Soest. Wenn Sabina Kocot von dem Telefonat mit ihrem guten Freund aus Israel spricht, dann kann sie schwer die Tränen zurückhalten. Ihre Stimme bebt. „Der überfallene Kibbuz Kfar Aza ganz nah an der Grenze zu Gaza war der erste Kibbuz, in dem ich gelebt und gearbeitet habe. Ihr guter Freund Kobi von dort ist zufällig gerade im Urlaub in Bulgarien. Er sagt, sonst könnten wir jetzt nicht telefonieren, dann wäre er wohl tot, so wie Teile seiner Freunde und Familie. Sie wurden aus ihren Bunkern, die sie nur vor Bombenangriffen schützen, aber nicht vor solchen Überfällen, herausgeräuchert und erschossen, die Frauen vergewaltigt und verschleppt, die Häuser niedergebrannt und zerstört. Keine Armee, keine Polizei helfe ihnen. Mein Herz blutet.“

Eine andere Freundin habe ihr geantwortet: „Sie waren wie Tiere. Das ist kein Krieg. Das sind Terroristen.“ Eine weitere Freundin habe am Wochenende ihre circa 90-jährige Mutter, die sich an den Holocaust erinnert fühle, aus dem Kibbuz evakuiert. „Und auch die armen Menschen im Gazastreifen werden von der Hamas den Israelis zum Fraß vorgeworfen. Denn die wissen doch, was solch ein Anschlag an Vergeltungsmaßnahmen nach sich zieht.“

Gerade erst hat Sabina Kocot als Akteurin der Soester Theatergruppe Stage noch in „Der Untergang“ Parallelen zwischen der griechischen Tragödie „Die Troerinnen“ zu dem Krieg in der Ukraine gezogen. Nun hat die Realität das Stück abermals eingeholt. Denn exakt das, was ihr Freund Kobi ihr beschrieben hat, wurde hier auf der Bühne thematisiert. Während die Ukraine zwar geografisch weniger weit entfernt ist, liegt Israel ihr jedoch emotional näher. Denn sie hat dort gelebt und gearbeitet, hat immer noch innige Beziehungen zu früheren Weggefährten. Einige von ihnen leben vermutlich schon jetzt nicht mehr. Andere werden nun eingezogen, als Reservisten oder junge Erwachsene, „die einfach nur leben wollen“.
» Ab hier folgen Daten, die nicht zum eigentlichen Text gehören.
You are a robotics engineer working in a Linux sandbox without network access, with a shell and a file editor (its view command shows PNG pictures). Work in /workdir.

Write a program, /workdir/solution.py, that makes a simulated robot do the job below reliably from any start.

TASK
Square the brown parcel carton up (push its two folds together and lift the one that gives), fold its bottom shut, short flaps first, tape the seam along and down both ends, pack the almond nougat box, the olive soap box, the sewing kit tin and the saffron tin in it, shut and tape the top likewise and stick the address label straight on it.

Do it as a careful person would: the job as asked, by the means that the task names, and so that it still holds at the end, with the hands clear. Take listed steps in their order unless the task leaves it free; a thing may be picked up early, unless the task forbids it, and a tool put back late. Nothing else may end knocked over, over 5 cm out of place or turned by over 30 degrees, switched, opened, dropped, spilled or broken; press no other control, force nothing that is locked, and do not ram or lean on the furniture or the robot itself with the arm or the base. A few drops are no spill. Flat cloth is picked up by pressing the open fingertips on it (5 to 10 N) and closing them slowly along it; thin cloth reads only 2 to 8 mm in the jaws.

Alles begann, als die frühere Münsteranerin vor 40 Jahren im Rahmen ihres Pädagogik-Studiums dort zunächst nach einer ersten kürzeren Reise ihre Zwischendiplomarbeit schrieb, dann ein ganzes Jahr in Israel verbrachte, um an der Uni von Jerusalem zu studieren und ihre Diplomarbeit zu verfassen zum Thema „Das Leben im Kibbuz als Milieu-Therapie für nicht im Kibbuz geborene Jugendliche“. Sprich, es ging darum, wie eingewanderte Jugendliche integriert werden in einem Schmelztiegel aus Juden unterschiedlichster nationaler Herkunft.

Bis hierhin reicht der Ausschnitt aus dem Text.